Title: Re: Real-time on-line music sessions
Post by: Andy Next Tune on November 17, 2020, 10:20:30 AM
There is a bit of a "faff hurdle" to get over in terms of ensuring you have the right hardware set-up and in downloading Jamulus (which is free open-source) but that's a one-off hurdle. I'm a thoroughly untechy person and managed to set it up. So I can definitely recommend Jamulus.

Could you provide a quick summary of the kit you used/needed to get a 'decent' band sound with Jamulus?
Is it reliant on having high quality broadband?

Thanks.
Title: Re: Real-time on-line music sessions
Post by: Steve_freereeder on November 17, 2020, 10:51:22 AM
There is a bit of a "faff hurdle" to get over in terms of ensuring you have the right hardware set-up and in downloading Jamulus (which is free open-source) but that's a one-off hurdle. I'm a thoroughly untechy person and managed to set it up. So I can definitely recommend Jamulus.
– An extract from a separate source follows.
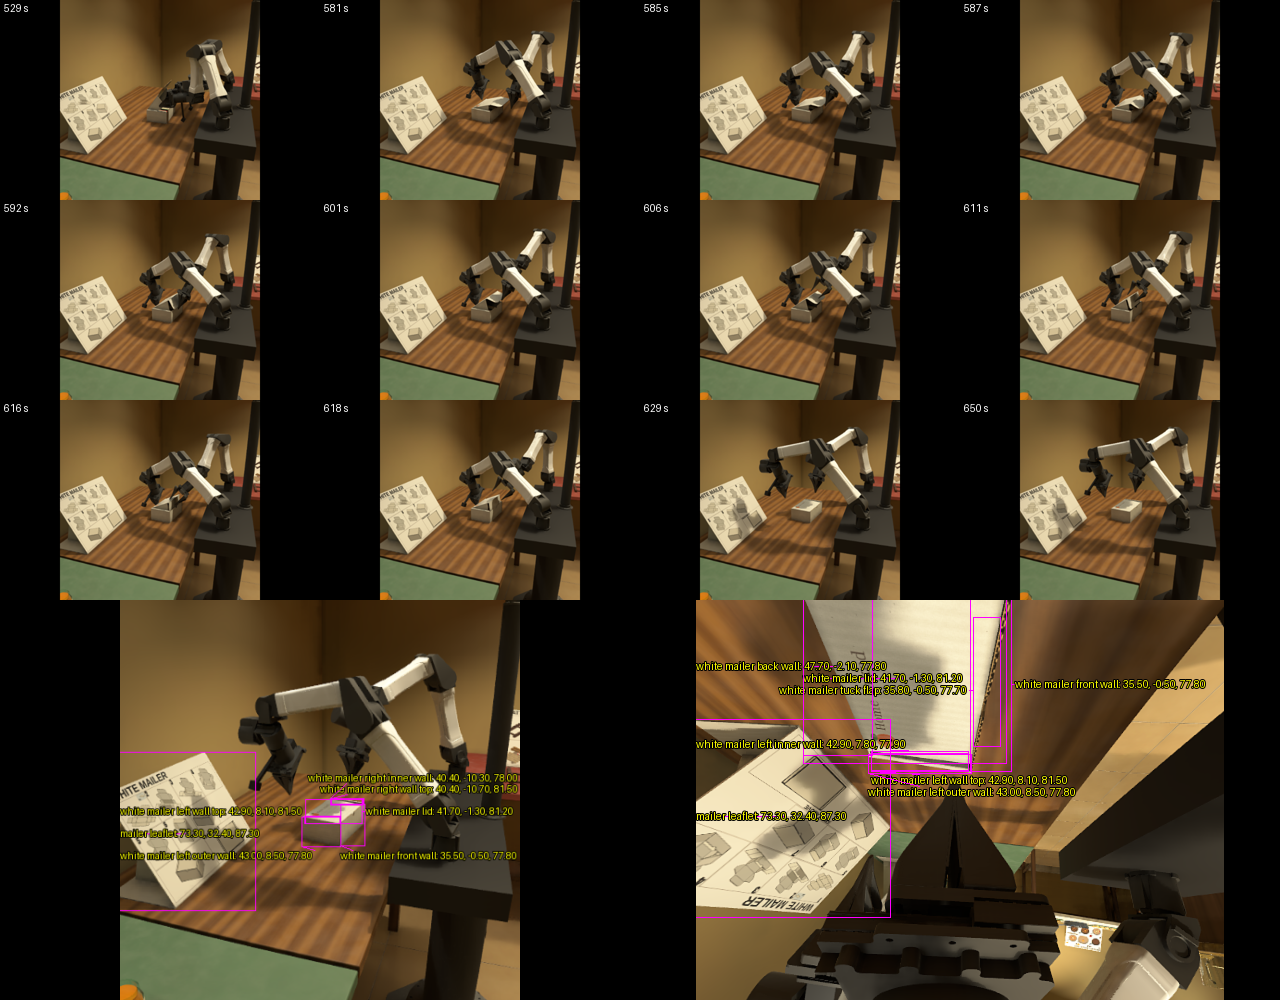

Could you provide a quick summary of the kit you used/needed to get a 'decent' band sound with Jamulus?
Is it reliant on having high quality broadband?

Thanks.

Yes - I'd be interested to know too, please.
Title: Re: Real-time on-line music sessions
Post by: Tone Dumb Greg on November 17, 2020, 11:14:15 AM
I have had a number of posts from Jamkazam bragging about their new improved service. Anyone tried it recently?
It was the best I tried, back before we had some socially distanced back garden sessions.
Title: Re: Real-time on-line music sessions
Post by: James Fitton on November 17, 2020, 11:52:33 AM
I should stress I may quickly reach the limits of my technical knowledge here, so this is simply a description of what I used, not a suggestion that nothing else will:


I have a Scarlett 2i2 Studio set-up from Focusrite. This is a 2-channel audio interface, with condenser microphone. It comes with headphones, but is compatible with other headphones too. The audio interface will take a standard jack-to-jack instrument lead for a direct signal, but we got better results just playing into the condenser microphone, and not bothering with any kind of instrument pick-up. The laptop then has a wired Ethernet connection to the internet, not just wifi, but I use a TP-link signal extender from my router, as it's not somewhere in my house I can easily play. That worked fine. (The Ethernet cable connects to the signal extender.)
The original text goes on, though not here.